In any event, this case does not require the court to consider whether pleadings are categorically excluded from the definition of communication for § 1692c purposes, because the case can be decided under the factors discussed in Gburek on the precise ground that Defendants raised in their motion for judgment. Considering the Gburek factors, which include whether there is a demand for payment, the nature of the parties' relationship, and the objective purpose and context of the communications, I conclude that Defendants' reply filed in state court was not a communication made to a debtor in connection with the collection of a debt. First, although Plaintiff notes that the reply demands judgment in favor of the creditor, I give this fact little weight. This is not a communication to a debtor demanding payment on a debt in the traditional sense, it is a communication to the court demanding judgment. Second, although the parties' relationship arose out of Plaintiff's creditor-debtor relationship with Defendants' client in the state case, and although Defendants can themselves be considered debt collectors for FDCPA purposes, the relationship at issue for present purposes is one of opposing litigants, not merely that of creditor and debtor.

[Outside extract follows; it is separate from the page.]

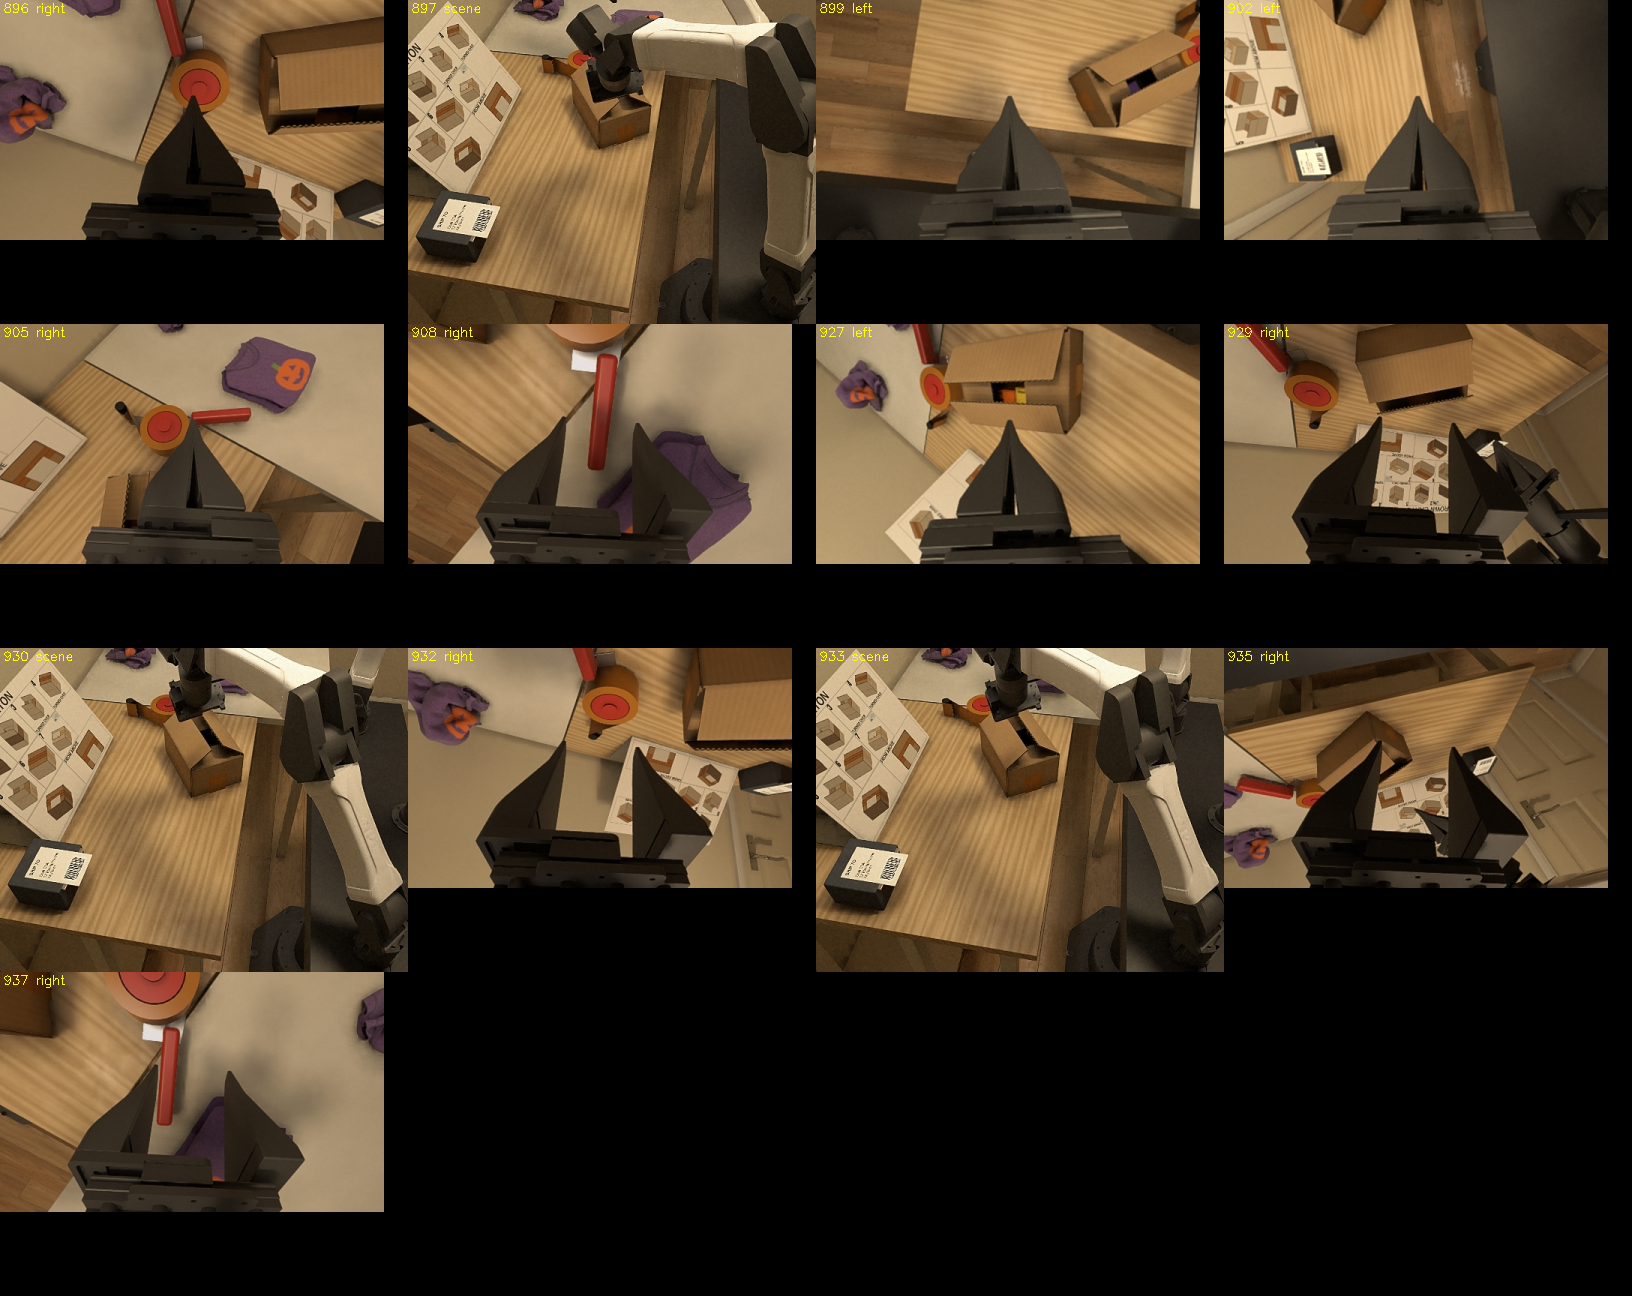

Finally, and by far most importantly in the commonsense analysis dictated under Gburek, the context and purpose of the "communication" at issue here weighs against finding that the reply was a communication in connection with the collection of a debt. As noted, Plaintiff argues that the purpose of the reply was to prosecute the state action, which itself was an action on a debt, and therefore Plaintiff believes this factor weighs most heavily in his favor. Broadly speaking, Plaintiff has a point. But at this level of generality, any filing in the state case would be considered in connection with the collection of the alleged debt. I believe Gburek's commonsense approach requires a more fact-specific inquiry such that the question is the purpose and context of the particular communication at issue. The context of the reply was that it was required to be filed under Wisconsin rules of civil procedure once Plaintiff filed the answer and counterclaim. The purpose of the reply was to respond to the claims in Plaintiff's counterclaim and avoid defaulting on those claims. Viewed in this light, it is clear that the only thing the pleading had to do with the collection of a debt is that it was filed in a debt collection case. This alone is not sufficient to meet the threshold requirement that the communication upon which the claim is based be made "in connection with the collection of any debt."
For all of these reasons, Defendants' motion for judgment on the pleadings is GRANTED and the case is DISMISSED. The Clerk is directed to enter judgment forthwith.
SO ORDERED this 30th day of December, 2015.